History here: https://www.fdic.gov/ba /historical/managing/history1-16.pdf "
Also, WMI Quarter Ending 6/30/2008, there was $222B in WMI mortgages held in portfolio. (An additional $19B in prior sold MBS). So if approx $222B - 165B = $57B remaining.................well hot dog dammit, $57B is the number owed to FHLB as a liability as of quarter end 6/30/2008. The numbers link up, I think we're getting pretty damn close.....Now leverage $38B 10x's or more
And this is just mortgages..........what else is returning?

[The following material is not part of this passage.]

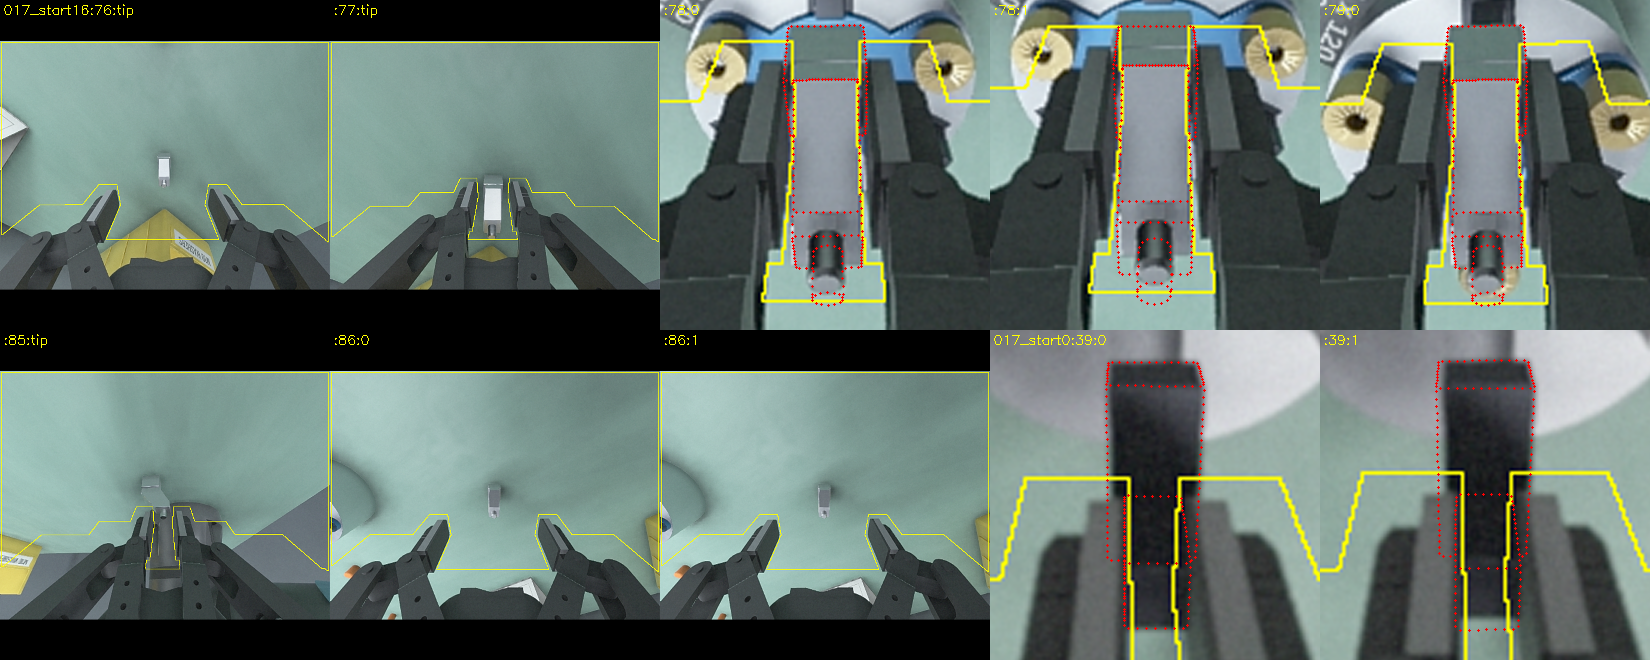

That is an amazingly short and get ready to cover-your-a$$, overly simplified list, compared to all the years prior 10-k's I analyzed in my objections to the court. Rosen="hiding the sausage"
Pretty easy to hand the 'sausage' back to 'somebody' without a paper trail.......you know, that thing where you pretend you bought the luxury car, but you were really just leasing. Sure is almighty interesting coincidental where JPM is saying they can no longer keep $100B in 'banking deposits' from certain depositors.
http://www.bloomberg.com/news/articles/2015-02-24/...needs?cmpid=yhoo
Like certain $78B in refinance proceeds, 6 years percentage share of servicing fees, interest, etc.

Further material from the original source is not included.